VEDDER, DAVID, a lyric poet of considerable originality, the son of a small proprietor near Kirkwall, was born in the parish of Burness, Orkney, in 1790. He received an ordinary education at the parish school. Left an orphan, at the age of twelve, he became a cabin-boy on board of a small coasting vessel, and when only eighteen years of age was promoted to the rank of mate. Within two years after, he got command of a ship, in which he made several voyages to Greenland and other places. Thereafter he entered the revenue service as first officer of an armed cruiser, and in 1820 he was appointed tide-surveyor of customs. In this capacity he was employed, successively, at the ports of Montrose, Kirkcaldy, Dundee, and Leith. He had early begun to cultivate poetry, and at the age of twenty-one, his first poem appeared in one of the Magazines.
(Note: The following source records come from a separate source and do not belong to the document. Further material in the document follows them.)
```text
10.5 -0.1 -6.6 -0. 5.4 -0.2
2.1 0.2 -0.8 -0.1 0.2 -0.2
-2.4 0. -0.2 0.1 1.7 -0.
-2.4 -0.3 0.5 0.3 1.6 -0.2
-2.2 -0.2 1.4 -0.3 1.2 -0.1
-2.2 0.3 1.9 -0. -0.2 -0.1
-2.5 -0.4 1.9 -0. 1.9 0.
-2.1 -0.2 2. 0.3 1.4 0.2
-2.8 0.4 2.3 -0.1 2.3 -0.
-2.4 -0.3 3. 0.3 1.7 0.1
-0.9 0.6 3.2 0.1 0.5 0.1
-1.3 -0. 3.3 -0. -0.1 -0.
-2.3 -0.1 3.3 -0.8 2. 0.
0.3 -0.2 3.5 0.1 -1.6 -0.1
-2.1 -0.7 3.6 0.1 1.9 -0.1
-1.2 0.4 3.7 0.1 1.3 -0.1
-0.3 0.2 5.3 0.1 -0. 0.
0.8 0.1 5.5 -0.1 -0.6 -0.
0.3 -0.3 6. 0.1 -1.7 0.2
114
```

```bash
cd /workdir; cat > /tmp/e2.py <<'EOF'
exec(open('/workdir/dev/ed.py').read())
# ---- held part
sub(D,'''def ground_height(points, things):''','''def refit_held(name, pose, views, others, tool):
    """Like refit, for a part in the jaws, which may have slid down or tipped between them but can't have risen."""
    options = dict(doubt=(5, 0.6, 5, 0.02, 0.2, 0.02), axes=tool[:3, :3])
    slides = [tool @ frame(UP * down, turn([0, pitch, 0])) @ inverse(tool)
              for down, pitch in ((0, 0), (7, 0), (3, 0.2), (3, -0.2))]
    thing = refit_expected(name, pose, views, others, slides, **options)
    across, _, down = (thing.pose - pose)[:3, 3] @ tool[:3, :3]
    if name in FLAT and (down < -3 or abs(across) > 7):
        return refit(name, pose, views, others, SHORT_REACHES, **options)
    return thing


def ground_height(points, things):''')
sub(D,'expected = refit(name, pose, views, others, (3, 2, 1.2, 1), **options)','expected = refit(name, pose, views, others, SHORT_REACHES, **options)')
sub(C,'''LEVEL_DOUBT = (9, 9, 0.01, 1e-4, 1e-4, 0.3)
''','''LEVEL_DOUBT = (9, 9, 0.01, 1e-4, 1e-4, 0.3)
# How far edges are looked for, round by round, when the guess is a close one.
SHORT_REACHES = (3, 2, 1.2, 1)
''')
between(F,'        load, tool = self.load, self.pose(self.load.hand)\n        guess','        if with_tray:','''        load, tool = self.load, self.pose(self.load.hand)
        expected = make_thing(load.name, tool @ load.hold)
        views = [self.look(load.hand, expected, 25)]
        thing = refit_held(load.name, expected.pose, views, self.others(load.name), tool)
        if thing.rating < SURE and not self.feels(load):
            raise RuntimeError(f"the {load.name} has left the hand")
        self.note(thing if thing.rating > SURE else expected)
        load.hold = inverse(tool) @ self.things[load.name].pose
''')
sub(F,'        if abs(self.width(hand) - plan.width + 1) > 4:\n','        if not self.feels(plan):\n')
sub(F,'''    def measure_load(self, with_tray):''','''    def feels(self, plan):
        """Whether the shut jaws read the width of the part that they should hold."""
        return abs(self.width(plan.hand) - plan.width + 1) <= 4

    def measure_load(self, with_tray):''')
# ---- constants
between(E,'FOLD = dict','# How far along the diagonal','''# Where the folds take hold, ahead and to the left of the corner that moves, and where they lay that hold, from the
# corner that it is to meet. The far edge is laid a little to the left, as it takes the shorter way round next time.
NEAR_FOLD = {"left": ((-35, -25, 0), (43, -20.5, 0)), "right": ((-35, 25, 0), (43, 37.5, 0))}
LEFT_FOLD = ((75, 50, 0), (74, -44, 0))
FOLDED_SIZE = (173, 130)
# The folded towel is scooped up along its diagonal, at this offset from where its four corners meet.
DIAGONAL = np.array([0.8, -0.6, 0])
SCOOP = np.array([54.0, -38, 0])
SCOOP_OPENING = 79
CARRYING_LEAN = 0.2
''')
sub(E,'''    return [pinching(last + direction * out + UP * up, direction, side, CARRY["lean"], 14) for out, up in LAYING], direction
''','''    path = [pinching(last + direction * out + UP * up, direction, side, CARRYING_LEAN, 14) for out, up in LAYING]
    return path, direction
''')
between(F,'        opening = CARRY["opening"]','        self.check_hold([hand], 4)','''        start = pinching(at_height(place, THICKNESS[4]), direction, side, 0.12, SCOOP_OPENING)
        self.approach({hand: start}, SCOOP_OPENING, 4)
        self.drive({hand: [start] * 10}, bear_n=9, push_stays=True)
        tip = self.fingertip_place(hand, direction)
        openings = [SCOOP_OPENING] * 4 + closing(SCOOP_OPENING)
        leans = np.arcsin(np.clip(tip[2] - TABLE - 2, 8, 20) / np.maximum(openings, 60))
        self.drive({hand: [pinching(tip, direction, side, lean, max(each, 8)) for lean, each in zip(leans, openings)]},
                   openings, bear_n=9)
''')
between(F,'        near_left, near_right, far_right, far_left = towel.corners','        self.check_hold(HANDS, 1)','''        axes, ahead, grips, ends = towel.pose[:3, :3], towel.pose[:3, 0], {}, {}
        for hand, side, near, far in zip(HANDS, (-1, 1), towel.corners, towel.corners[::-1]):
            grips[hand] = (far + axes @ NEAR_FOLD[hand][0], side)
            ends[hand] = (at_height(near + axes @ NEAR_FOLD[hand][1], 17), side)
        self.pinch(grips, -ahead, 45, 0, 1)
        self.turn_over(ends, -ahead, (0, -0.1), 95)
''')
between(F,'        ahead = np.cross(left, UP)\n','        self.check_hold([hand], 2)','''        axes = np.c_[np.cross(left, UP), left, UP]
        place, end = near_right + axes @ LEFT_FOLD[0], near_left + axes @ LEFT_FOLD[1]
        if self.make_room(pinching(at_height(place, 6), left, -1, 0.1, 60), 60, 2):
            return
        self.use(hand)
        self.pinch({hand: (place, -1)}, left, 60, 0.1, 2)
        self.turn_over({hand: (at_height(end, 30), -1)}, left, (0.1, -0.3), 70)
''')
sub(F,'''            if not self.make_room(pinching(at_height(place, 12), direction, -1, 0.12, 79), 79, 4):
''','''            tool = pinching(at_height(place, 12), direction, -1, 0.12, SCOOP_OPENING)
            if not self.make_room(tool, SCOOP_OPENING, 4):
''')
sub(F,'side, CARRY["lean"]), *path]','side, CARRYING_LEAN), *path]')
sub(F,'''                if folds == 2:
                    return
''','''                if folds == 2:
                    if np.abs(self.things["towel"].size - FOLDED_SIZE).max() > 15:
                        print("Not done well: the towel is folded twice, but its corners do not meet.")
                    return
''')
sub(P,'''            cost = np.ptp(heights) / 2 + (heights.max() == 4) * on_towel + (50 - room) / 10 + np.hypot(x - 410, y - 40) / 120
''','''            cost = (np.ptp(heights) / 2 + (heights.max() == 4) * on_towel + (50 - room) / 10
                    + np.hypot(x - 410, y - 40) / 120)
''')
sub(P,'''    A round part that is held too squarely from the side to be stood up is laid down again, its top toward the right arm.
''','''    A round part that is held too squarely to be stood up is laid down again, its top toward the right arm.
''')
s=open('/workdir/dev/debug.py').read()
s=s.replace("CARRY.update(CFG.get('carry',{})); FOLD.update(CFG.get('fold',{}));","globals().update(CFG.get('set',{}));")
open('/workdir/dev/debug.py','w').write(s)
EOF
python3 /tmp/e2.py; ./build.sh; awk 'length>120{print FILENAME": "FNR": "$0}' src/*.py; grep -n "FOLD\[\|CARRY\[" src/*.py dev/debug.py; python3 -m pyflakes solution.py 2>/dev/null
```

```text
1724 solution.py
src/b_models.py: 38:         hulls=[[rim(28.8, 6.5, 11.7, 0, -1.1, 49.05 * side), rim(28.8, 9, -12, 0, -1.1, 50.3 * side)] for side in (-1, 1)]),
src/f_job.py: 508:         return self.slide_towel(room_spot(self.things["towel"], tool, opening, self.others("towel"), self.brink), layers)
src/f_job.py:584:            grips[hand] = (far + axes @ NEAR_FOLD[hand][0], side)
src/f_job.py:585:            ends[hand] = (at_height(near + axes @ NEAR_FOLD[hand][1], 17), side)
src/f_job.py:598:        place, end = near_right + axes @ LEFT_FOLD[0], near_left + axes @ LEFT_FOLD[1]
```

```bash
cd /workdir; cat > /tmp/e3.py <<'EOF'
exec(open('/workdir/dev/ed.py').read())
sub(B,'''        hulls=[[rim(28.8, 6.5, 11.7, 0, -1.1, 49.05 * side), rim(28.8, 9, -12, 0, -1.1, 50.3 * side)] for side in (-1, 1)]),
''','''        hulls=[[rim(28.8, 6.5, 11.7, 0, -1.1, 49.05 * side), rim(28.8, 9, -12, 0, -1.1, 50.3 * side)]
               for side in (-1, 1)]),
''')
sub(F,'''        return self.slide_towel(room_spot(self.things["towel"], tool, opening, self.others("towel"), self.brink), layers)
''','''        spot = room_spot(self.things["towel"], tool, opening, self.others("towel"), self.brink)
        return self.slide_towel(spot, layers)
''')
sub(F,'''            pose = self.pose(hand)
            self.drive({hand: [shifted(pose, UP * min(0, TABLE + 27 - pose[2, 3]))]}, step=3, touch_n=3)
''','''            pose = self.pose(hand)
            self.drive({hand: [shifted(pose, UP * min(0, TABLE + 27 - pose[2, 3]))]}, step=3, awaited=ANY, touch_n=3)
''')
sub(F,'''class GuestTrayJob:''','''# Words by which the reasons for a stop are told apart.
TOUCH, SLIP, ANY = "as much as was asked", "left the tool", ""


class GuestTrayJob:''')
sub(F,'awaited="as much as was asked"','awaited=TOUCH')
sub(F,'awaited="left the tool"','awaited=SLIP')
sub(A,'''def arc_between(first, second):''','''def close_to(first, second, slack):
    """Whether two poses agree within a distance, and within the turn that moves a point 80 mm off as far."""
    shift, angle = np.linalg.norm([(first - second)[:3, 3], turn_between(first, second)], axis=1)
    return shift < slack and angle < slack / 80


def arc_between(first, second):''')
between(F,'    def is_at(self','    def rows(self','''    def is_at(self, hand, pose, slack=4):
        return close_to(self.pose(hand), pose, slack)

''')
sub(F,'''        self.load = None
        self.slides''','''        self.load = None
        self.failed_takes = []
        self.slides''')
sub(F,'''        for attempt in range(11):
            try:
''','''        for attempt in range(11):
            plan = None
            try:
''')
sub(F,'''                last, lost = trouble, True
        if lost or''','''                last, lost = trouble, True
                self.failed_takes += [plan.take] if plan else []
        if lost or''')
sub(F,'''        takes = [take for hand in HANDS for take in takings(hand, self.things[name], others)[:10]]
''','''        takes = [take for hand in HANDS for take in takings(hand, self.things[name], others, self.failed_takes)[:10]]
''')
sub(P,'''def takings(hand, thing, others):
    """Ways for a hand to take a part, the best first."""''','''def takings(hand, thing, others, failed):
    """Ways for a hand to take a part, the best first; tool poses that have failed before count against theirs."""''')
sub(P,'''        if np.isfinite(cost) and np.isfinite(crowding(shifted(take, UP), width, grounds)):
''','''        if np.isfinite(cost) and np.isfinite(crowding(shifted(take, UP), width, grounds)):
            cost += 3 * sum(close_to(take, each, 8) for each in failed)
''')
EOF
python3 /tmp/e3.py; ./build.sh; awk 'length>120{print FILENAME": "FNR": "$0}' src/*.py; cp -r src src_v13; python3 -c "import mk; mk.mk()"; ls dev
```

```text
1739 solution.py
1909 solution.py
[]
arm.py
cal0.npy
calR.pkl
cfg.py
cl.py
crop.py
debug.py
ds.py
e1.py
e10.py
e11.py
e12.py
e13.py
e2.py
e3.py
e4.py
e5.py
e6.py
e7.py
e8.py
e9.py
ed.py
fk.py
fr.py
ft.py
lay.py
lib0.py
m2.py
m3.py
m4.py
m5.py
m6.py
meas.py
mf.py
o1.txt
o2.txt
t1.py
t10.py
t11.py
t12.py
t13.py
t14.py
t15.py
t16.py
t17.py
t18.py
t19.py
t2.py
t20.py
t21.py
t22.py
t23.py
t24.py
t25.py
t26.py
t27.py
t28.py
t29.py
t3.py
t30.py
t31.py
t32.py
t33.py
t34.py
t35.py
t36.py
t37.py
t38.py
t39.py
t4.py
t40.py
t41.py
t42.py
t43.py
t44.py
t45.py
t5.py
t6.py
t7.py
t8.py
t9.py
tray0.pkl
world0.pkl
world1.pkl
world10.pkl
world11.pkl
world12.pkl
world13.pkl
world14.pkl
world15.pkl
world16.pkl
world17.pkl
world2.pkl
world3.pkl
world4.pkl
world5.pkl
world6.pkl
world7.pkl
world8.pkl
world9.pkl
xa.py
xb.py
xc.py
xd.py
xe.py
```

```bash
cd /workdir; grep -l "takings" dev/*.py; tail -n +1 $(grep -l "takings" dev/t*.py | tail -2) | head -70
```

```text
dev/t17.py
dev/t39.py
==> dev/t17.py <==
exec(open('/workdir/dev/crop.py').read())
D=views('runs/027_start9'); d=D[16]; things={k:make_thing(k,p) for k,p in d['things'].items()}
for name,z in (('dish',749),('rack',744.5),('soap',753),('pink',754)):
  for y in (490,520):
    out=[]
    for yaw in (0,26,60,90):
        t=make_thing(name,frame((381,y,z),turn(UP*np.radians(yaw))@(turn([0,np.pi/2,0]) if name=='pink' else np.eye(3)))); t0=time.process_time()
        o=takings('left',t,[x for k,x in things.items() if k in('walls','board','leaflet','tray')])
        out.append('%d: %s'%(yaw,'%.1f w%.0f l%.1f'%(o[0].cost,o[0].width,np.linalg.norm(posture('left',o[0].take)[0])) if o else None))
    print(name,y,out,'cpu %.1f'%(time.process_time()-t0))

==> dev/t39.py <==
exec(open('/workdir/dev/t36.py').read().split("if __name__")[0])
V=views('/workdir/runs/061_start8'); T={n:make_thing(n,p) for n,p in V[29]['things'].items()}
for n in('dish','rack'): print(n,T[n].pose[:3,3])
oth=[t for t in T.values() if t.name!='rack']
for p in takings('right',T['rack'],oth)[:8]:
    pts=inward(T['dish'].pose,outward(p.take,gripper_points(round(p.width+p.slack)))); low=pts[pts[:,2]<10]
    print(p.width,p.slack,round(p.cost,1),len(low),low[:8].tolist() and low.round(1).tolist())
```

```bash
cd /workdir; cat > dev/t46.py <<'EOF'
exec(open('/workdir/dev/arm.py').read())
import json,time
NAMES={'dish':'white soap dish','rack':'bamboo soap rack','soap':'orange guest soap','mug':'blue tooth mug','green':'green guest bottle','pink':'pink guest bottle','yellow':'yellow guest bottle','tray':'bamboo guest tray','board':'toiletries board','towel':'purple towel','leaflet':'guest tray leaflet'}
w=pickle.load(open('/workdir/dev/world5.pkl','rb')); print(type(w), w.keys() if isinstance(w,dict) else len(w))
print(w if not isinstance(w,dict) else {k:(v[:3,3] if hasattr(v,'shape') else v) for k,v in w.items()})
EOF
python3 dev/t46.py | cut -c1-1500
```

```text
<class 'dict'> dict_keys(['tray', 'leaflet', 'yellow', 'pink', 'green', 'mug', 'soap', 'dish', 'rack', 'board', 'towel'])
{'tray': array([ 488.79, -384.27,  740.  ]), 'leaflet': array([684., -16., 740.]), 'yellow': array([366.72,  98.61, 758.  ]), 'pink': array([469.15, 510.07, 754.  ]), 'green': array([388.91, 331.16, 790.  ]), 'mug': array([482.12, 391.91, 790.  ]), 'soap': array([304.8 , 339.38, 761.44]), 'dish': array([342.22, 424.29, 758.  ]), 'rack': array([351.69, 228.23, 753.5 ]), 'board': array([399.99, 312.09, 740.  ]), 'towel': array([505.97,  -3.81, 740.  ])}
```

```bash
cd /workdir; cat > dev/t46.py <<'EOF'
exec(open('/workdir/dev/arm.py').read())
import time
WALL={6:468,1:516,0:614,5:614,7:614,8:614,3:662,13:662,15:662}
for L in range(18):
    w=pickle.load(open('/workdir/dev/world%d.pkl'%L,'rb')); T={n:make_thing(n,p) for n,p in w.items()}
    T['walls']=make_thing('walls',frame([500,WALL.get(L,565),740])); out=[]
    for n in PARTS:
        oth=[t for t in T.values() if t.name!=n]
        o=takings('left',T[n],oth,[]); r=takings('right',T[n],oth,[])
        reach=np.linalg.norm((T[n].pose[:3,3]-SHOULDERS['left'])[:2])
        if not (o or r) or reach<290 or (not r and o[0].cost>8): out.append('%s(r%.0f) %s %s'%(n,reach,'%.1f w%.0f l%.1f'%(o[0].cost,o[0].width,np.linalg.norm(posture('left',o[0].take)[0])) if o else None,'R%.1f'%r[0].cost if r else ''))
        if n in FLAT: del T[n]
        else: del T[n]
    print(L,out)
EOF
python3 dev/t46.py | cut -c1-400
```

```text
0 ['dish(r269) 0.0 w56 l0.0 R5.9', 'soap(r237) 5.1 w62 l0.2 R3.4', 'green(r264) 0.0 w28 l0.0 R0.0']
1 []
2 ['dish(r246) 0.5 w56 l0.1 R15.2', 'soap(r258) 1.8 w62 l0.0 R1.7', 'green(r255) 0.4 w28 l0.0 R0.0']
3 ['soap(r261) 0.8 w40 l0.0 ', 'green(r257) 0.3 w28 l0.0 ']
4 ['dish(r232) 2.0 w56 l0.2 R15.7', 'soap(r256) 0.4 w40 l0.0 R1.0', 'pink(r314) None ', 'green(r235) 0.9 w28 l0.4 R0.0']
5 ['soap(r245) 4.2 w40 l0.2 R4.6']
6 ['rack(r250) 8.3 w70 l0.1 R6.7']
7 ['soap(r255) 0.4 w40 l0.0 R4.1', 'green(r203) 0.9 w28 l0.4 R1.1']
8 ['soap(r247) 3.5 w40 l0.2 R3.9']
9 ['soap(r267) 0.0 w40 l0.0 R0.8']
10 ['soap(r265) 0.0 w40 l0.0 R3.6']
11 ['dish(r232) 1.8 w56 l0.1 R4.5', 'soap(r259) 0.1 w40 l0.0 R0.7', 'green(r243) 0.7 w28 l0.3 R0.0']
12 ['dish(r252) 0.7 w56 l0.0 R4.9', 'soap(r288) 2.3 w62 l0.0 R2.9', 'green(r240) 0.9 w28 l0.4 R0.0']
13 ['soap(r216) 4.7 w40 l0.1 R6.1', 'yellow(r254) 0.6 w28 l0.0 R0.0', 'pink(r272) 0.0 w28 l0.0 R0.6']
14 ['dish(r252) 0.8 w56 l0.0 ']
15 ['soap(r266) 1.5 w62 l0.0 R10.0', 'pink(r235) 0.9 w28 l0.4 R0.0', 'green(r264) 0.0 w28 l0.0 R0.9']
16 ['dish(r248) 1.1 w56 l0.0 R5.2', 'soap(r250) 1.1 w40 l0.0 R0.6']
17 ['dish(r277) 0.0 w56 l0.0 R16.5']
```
Various other pieces of his appeared at intervals in the periodical press, and in 1826 he ventured on the publication of a volume, entitled ‘The Covenanters’ Communion, and other Poems.’ This was issued by Blackwood, at Edinburgh, and the sale was so rapid that it was very speedily out of print. His next work was his ‘Orcanian Sketches,’ published by Tait, consisting of prose and verse, and portraying several passages of his own life. His ‘Life of Sir Walter Scott,’ his next production, was much read and admired, as was also his volume of ‘Ballads and Lyrics.’ In 1841 he published his collected pieces, in one volume, under the title of ‘Poems – Legendary, Lyrical, and Descriptive.’ Many of his lyrics were set to music with or without his consent. In 1848 he furnished the descriptive matter for a work entitled ‘Lays and Lithographs,’ issued by his son-in-law. Mr. Frederick Schenk, lithographer of Edinburgh. His last work was ‘Reynard the Fox,’ a spirited adaptation from the famous German fable of that name, embellished with illustrations. He furnished additions to George Thomson’s ‘Musical Miscellany,’ poetry to the ‘Christian Herald,’ edited by the Rev. Dr. Gardner, songs to the ‘Book of Scottish Song,’ and to ‘Whistle Binkie,’ the two latter Glasgow publications. He likewise wrote the greater part of the letterpress for Geikie’s popular volume of ‘Etchings.’

Mr. Vedder retired from active duty in 1852, and died at Edinburgh, Feb. 11, 1854, aged 63.